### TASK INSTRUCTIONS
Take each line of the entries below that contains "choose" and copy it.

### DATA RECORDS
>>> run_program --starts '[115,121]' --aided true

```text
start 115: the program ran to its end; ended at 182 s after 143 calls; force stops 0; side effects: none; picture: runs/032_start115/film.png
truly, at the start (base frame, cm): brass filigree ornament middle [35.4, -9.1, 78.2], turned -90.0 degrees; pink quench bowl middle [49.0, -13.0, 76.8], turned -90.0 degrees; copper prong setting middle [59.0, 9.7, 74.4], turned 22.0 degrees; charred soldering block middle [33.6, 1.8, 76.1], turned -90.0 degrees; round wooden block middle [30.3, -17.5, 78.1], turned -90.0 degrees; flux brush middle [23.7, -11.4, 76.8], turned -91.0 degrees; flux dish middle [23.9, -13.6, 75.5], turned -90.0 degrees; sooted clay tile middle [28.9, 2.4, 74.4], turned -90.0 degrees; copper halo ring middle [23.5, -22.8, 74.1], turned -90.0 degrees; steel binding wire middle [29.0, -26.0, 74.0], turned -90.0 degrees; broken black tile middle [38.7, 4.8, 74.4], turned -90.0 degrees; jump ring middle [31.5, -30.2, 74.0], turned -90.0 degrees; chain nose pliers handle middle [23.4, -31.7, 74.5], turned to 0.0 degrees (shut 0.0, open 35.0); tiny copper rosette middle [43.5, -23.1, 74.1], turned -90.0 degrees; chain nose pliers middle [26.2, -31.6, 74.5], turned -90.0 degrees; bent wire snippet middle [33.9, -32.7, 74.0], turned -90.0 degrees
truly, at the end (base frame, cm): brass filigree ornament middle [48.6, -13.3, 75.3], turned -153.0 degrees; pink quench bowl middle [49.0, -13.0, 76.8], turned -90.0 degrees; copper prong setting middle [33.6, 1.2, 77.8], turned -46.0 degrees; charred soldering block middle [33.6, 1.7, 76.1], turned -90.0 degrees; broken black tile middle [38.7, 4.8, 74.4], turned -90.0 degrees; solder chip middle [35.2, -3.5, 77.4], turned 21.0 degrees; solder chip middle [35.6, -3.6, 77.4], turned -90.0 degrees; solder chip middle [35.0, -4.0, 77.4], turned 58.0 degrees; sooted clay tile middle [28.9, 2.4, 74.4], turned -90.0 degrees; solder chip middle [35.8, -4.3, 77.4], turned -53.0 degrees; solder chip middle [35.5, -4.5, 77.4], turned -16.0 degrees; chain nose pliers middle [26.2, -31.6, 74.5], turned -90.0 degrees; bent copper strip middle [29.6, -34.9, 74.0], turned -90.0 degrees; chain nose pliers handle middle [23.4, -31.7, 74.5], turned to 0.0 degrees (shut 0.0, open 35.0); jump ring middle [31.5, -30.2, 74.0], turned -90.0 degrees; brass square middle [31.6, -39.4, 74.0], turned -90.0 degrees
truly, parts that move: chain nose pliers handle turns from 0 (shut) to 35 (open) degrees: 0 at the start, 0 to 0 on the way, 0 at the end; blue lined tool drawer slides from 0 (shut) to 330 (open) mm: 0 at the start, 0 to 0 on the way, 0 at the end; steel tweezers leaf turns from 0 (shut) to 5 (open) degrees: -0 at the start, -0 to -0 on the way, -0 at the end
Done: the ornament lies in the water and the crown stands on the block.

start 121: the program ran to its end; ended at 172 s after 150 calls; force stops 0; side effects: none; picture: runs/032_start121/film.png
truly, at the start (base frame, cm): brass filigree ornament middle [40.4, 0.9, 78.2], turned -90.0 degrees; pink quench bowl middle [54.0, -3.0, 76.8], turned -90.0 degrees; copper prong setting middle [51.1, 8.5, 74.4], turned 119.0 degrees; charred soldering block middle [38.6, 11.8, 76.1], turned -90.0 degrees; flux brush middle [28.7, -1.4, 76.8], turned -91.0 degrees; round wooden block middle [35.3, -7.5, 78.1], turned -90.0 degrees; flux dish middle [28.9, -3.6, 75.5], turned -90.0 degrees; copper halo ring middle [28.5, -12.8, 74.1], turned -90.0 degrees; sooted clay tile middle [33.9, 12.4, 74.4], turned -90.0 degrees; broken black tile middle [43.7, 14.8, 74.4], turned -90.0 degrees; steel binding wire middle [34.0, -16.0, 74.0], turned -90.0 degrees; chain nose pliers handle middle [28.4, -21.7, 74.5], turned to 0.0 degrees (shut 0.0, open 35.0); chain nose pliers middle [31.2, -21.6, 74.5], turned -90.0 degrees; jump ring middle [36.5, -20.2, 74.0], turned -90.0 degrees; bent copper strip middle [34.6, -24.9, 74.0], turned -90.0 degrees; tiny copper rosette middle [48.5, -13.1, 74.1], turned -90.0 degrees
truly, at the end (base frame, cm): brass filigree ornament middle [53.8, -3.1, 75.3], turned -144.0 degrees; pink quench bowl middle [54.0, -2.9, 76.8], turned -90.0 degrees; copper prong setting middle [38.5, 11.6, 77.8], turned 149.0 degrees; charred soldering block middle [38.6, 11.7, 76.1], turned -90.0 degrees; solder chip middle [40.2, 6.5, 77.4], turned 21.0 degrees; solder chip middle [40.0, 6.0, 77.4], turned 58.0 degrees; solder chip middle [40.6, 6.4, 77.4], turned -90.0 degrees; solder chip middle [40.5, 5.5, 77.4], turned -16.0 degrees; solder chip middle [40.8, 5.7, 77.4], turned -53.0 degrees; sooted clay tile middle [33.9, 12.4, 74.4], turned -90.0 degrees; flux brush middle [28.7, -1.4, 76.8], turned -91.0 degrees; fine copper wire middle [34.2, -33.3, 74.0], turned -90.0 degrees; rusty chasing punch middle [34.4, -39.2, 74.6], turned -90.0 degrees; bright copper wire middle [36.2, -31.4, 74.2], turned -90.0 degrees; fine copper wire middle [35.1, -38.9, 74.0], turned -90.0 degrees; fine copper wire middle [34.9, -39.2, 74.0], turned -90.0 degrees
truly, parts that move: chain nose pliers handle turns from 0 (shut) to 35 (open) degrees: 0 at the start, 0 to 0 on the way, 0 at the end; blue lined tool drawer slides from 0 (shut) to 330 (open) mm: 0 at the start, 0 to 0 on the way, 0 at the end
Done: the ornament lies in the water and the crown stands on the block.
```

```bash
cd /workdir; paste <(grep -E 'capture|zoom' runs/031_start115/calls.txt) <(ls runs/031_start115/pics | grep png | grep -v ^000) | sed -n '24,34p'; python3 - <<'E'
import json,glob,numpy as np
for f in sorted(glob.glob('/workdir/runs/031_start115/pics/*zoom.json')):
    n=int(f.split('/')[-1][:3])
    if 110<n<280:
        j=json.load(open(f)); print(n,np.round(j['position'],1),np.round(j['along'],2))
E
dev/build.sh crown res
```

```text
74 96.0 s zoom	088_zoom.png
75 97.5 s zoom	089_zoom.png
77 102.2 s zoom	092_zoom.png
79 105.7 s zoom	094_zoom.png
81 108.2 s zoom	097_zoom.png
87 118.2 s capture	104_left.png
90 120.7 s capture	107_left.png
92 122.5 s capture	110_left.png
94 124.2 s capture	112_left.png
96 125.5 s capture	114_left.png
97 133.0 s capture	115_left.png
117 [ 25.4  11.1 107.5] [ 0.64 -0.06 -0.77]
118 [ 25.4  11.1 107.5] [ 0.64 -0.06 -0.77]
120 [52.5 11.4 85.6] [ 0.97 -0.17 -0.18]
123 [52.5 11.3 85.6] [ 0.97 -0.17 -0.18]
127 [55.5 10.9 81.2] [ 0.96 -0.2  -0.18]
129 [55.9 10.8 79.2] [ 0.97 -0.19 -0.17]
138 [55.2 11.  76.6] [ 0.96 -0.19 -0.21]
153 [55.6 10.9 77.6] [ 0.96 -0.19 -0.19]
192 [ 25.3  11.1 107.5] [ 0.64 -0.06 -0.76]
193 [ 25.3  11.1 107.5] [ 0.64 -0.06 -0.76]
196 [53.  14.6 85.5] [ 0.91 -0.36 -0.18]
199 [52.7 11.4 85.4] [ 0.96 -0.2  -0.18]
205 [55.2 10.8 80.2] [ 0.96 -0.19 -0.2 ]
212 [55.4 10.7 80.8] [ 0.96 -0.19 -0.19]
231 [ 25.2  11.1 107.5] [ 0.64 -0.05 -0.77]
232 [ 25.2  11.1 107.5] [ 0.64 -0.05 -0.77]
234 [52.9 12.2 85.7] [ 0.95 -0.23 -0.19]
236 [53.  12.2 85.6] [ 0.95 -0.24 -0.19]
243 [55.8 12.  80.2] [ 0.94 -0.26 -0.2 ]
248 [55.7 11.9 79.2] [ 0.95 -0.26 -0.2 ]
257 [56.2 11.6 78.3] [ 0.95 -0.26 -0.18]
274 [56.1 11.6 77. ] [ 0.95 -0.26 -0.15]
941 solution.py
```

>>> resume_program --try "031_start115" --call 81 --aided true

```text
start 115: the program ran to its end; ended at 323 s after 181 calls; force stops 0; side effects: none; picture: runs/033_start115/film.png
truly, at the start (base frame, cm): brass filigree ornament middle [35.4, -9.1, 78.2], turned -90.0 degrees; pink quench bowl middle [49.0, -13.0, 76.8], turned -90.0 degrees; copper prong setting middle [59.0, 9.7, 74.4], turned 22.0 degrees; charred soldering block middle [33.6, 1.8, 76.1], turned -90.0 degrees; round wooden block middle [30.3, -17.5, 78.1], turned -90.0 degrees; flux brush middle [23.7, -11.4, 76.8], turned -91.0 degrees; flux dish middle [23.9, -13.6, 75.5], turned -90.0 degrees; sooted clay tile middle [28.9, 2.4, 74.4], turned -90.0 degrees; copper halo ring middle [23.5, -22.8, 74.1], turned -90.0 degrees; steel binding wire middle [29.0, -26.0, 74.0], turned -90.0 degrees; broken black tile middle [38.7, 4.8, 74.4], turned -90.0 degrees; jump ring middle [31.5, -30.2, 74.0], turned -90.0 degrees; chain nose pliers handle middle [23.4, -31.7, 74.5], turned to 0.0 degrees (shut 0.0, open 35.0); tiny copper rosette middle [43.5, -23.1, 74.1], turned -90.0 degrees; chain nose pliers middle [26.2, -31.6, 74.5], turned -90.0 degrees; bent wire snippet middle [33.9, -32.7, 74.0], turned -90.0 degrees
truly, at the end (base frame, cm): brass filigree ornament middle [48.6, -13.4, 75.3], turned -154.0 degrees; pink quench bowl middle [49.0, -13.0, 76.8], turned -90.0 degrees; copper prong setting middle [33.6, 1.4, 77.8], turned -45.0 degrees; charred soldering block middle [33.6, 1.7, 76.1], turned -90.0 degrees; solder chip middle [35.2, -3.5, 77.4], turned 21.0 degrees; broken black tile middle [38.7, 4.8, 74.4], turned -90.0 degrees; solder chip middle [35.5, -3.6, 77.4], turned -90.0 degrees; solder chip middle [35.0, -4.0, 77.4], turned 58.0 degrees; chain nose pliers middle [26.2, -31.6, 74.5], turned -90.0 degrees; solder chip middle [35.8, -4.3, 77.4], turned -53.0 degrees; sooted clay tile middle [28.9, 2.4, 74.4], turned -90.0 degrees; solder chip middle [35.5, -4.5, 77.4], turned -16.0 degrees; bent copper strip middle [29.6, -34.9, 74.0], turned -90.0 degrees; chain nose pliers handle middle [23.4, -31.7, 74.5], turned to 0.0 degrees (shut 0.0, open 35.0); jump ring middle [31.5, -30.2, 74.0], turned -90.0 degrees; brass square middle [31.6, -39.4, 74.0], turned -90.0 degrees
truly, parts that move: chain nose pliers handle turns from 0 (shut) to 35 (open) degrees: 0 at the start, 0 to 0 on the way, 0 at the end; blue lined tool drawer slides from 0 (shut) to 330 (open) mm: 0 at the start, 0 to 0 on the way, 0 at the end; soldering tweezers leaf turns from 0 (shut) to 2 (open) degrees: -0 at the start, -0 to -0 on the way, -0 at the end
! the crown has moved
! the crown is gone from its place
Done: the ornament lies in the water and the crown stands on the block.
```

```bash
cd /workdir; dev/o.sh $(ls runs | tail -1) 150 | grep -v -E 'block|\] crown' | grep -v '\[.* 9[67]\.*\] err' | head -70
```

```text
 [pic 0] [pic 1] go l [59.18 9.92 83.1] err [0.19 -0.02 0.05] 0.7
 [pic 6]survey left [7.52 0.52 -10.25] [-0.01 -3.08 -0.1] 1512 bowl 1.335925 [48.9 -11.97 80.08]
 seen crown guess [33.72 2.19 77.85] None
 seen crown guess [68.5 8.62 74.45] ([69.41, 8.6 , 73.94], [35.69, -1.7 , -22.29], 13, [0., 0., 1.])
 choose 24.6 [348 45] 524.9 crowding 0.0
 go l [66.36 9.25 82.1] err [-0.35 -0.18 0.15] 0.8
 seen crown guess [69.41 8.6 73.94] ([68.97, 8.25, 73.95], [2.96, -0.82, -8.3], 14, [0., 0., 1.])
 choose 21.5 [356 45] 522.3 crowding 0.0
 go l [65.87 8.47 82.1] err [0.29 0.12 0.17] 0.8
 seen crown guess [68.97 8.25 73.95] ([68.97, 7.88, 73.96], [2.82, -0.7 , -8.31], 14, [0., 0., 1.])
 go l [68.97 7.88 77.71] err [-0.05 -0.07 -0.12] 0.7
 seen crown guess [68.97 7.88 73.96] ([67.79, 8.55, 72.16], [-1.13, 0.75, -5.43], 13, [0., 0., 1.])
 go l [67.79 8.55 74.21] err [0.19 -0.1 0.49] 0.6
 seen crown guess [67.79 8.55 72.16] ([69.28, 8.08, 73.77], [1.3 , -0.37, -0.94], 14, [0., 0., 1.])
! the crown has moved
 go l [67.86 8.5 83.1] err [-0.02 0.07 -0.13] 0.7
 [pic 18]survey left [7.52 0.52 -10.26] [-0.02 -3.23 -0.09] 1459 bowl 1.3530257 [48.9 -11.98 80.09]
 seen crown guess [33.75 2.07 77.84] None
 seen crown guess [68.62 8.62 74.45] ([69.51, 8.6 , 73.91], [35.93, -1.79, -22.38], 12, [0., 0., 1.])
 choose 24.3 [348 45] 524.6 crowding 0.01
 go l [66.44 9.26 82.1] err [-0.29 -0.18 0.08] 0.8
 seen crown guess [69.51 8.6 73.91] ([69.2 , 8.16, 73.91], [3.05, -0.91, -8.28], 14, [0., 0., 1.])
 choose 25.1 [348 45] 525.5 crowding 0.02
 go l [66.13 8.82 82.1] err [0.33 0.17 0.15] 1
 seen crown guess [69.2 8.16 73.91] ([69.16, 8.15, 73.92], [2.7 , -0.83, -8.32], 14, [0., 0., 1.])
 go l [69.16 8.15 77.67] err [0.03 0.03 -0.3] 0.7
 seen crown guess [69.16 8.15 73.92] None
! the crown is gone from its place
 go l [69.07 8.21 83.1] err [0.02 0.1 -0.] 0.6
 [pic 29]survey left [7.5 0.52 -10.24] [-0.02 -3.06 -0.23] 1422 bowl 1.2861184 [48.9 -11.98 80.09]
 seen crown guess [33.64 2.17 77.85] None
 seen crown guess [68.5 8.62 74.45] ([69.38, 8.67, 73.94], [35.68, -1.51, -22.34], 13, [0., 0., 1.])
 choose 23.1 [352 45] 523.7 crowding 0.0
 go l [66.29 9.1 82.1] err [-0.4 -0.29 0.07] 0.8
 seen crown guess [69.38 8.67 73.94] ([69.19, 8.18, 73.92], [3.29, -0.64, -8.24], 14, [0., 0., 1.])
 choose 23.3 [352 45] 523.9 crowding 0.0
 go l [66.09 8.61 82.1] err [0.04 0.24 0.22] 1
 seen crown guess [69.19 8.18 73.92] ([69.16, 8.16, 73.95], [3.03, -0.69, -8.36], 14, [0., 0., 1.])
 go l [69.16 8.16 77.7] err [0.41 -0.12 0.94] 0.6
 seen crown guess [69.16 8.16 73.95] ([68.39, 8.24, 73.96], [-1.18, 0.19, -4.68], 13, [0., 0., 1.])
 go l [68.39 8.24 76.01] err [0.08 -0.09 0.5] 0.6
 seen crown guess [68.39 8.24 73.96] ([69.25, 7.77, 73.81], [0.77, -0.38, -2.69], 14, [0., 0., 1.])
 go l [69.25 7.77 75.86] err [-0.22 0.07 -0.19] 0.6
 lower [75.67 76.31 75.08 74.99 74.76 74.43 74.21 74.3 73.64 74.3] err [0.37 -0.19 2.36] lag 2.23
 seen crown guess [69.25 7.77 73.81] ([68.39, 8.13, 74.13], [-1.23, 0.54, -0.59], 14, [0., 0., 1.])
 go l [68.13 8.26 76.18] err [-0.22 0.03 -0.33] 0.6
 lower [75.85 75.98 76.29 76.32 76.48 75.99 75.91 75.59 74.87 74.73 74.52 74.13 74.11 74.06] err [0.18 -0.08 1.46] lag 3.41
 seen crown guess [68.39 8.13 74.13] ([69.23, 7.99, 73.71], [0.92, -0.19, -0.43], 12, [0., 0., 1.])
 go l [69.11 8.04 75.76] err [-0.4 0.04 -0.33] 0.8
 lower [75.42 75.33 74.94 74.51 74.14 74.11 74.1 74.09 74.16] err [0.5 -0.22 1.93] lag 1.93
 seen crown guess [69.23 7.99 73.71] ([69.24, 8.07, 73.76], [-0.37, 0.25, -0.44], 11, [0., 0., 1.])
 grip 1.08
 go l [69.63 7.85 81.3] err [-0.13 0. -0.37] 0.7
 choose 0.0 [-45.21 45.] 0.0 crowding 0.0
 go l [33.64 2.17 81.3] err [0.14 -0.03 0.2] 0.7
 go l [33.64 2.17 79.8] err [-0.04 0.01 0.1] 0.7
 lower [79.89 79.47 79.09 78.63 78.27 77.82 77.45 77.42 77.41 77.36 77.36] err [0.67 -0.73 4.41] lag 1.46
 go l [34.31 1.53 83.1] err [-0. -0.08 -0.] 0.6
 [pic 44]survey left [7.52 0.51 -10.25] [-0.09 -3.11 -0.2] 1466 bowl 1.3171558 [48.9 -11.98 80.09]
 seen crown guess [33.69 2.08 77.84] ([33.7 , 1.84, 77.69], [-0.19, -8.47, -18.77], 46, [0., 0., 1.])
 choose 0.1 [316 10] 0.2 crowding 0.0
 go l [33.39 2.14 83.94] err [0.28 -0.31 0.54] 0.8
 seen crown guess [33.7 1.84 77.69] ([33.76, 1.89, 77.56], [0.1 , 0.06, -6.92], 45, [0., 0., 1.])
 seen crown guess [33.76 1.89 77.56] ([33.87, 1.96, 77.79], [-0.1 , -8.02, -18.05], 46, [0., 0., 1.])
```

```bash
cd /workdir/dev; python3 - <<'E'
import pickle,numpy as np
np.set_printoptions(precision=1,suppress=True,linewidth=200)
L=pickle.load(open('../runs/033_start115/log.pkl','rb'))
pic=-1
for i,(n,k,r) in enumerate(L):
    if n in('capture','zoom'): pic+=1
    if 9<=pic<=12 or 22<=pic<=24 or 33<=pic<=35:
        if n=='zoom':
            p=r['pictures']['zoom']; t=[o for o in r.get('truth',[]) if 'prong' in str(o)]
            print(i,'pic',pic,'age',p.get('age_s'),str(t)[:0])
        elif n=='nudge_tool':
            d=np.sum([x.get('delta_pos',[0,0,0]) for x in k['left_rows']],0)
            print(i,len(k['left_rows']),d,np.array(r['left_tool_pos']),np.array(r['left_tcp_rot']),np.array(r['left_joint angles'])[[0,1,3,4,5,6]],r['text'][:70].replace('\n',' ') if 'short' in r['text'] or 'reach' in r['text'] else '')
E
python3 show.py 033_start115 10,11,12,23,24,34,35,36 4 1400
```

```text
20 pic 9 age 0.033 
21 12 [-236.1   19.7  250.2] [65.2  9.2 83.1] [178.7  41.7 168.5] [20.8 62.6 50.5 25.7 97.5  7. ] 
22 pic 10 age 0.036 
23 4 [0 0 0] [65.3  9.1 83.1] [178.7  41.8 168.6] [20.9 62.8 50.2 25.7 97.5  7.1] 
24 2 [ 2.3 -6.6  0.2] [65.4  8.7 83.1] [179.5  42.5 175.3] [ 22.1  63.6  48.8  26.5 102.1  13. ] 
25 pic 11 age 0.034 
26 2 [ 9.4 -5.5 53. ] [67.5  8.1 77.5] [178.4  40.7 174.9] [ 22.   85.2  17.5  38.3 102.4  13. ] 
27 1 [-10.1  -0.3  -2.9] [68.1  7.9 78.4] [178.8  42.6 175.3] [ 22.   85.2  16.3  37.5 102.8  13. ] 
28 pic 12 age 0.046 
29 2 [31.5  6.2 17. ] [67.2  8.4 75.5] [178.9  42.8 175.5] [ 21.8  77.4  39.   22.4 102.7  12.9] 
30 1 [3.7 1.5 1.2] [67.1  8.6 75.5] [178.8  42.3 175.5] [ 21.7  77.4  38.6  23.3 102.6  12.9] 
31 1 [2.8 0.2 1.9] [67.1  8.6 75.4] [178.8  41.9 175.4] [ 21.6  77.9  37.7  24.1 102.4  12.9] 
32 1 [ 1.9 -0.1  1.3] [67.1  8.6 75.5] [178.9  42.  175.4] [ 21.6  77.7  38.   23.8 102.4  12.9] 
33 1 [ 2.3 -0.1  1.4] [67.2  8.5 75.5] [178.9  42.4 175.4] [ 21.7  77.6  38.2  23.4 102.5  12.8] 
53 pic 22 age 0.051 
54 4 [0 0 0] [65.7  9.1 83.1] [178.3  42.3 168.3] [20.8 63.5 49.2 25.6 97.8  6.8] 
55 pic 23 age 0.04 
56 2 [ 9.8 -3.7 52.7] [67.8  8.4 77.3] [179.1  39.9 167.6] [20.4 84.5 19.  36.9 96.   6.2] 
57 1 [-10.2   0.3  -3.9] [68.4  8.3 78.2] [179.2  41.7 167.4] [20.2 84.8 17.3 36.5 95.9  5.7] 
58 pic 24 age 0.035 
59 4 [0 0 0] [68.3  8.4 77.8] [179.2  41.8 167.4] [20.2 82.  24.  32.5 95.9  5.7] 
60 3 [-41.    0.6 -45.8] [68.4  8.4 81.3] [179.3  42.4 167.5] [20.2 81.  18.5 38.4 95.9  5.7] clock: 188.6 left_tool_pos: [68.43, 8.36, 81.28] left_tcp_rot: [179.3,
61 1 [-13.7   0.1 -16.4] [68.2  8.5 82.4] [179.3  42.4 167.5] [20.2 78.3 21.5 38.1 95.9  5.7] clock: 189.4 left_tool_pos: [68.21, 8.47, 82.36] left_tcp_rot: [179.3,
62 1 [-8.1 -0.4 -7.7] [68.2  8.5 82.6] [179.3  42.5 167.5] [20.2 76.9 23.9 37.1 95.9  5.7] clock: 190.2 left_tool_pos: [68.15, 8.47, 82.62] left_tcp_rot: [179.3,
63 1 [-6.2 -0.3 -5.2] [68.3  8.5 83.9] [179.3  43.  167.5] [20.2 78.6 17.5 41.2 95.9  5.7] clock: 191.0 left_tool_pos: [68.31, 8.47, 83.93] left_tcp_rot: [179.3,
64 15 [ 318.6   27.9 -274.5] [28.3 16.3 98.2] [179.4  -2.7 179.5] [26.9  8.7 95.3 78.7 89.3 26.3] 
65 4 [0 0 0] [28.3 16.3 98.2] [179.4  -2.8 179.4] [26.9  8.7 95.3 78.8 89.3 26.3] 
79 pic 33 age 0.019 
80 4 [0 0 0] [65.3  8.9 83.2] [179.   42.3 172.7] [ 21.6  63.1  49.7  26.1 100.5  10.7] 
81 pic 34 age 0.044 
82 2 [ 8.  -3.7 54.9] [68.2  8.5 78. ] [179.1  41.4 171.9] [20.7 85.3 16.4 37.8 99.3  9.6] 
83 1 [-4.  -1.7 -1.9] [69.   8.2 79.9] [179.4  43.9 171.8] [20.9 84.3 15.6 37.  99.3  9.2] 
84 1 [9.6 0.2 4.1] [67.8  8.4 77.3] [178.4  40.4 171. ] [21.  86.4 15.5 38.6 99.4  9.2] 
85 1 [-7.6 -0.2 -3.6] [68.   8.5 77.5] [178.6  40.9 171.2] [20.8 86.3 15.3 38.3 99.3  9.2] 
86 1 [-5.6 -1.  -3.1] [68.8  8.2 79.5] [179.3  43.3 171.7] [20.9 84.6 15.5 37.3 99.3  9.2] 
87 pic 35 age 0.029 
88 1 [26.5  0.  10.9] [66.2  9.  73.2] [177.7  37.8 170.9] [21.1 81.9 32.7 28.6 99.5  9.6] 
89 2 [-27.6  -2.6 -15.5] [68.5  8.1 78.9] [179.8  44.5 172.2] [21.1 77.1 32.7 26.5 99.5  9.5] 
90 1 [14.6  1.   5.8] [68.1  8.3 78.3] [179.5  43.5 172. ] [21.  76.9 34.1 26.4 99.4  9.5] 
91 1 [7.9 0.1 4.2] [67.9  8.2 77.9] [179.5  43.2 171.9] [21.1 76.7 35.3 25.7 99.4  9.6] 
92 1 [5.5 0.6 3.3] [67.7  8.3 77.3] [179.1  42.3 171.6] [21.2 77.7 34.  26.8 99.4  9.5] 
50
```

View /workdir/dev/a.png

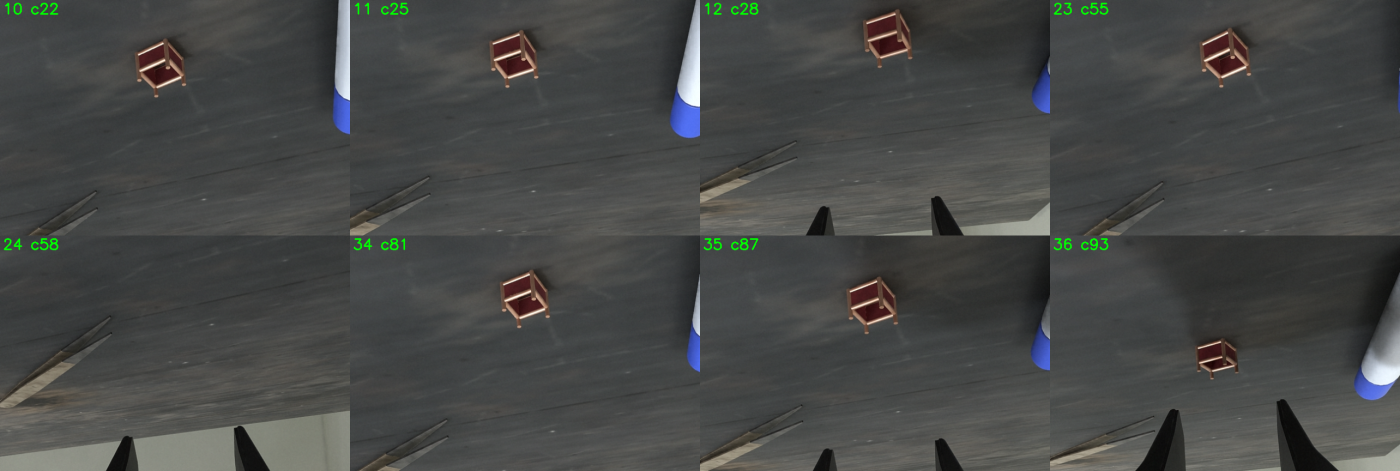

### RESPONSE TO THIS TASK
 choose 24.6 [348 45] 524.9 crowding 0.0
 choose 21.5 [356 45] 522.3 crowding 0.0
 choose 24.3 [348 45] 524.6 crowding 0.01
 choose 25.1 [348 45] 525.5 crowding 0.02
 choose 23.1 [352 45] 523.7 crowding 0.0
 choose 23.3 [352 45] 523.9 crowding 0.0
 choose 0.0 [-45.21 45.] 0.0 crowding 0.0
 choose 0.1 [316 10] 0.2 crowding 0.0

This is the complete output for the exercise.